In benchmarking this typically runs 2–3x faster than PutElasticsearchRecord,
largely because there is no schema definition required. The processor accepts
raw JSON directly, which also makes it much simpler to configure.
One naming change worth calling out: the existing "Batch Size" property (which
controls how many FlowFiles are grouped per Elasticsearch _bulk request) has
been renamed to "Max FlowFiles Per Batch". This was done to clearly distinguish
it from the new "Max Batch Size" property, which controls the maximum payload
size in bytes per request. A property migration is included so existing flows
upgrade automatically. (I'm also fine changing this to something else if it
makes more sense)
Thanks for your time in advance!
> Enhance PutElasticsearchJson to support NDJSON, JSON Array, and Single JSON
> input formats with size-based batching
> ------------------------------------------------------------------------------------------------------------------
>
> Key: NIFI-15681
> URL: https://issues.apache.org/jira/browse/NIFI-15681
> Project: Apache NiFi
> Issue Type: Improvement
> Components: Extensions
> Affects Versions: 2.8.0
> Environment: Containerized NiFi 2.8.0 on Rhel 9
> Reporter: Adam Turley
> Priority: Major
> Time Spent: 10m
> Remaining Estimate: 0h
>
> The existing PutElasticsearchJson processor is limited to indexing one JSON
> document per FlowFile. This creates significant overhead in high-volume
> ingest scenarios, requiring upstream flow logic to reshape data before it can
> be sent to Elasticsearch. Additionally, ingesting large datasets requires one
> FlowFile per document, creating excessive NiFi session overhead and making it
> impractical to send pre-aggregated NDJSON or JSON array payloads directly.

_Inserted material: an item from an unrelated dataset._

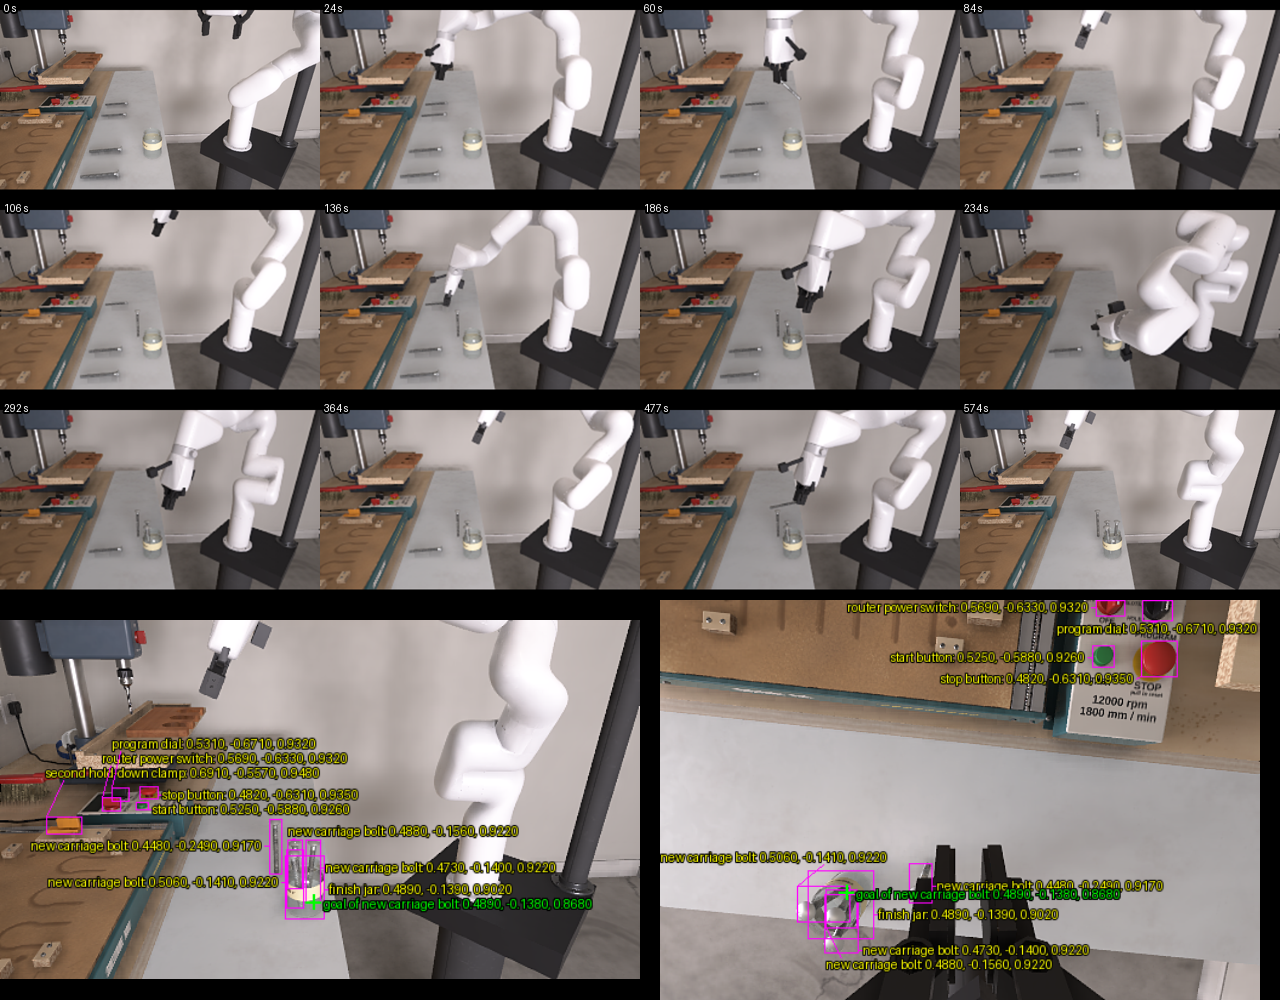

> This improvement enhances PutElasticsearchJson in-place while remaining fully
> backwards compatible with existing flows. No schema, Record Reader, or schema
> registry is required — JSON is passed through directly, making it suitable
> for dynamic or schema-less documents.
> Why not PutElasticsearchRecord?
> PutElasticsearchRecord is the right choice when data arrives in a structured,
> well-known format (Avro, CSV, Parquet, etc.) and field-level type mapping,
> schema enforcement, or schema evolution is needed. However, it introduces
> significant overhead that is unnecessary in many JSON ingest pipelines:
> * Schema requirement — a Record Reader and schema (via schema registry,
> inferred, or embedded) must be defined and maintained. For JSON data with
> dynamic fields, deeply nested structures, or schema-less designs, this is a
> configuration burden with no benefit.
> * Deserialization cost — PutElasticsearchRecord fully deserializes the input
> into NiFi's internal Record object model and then re-serializes it to JSON
> for the _bulk request. This is a two-way type conversion for data that is
> already valid JSON, adding CPU and memory overhead on every document.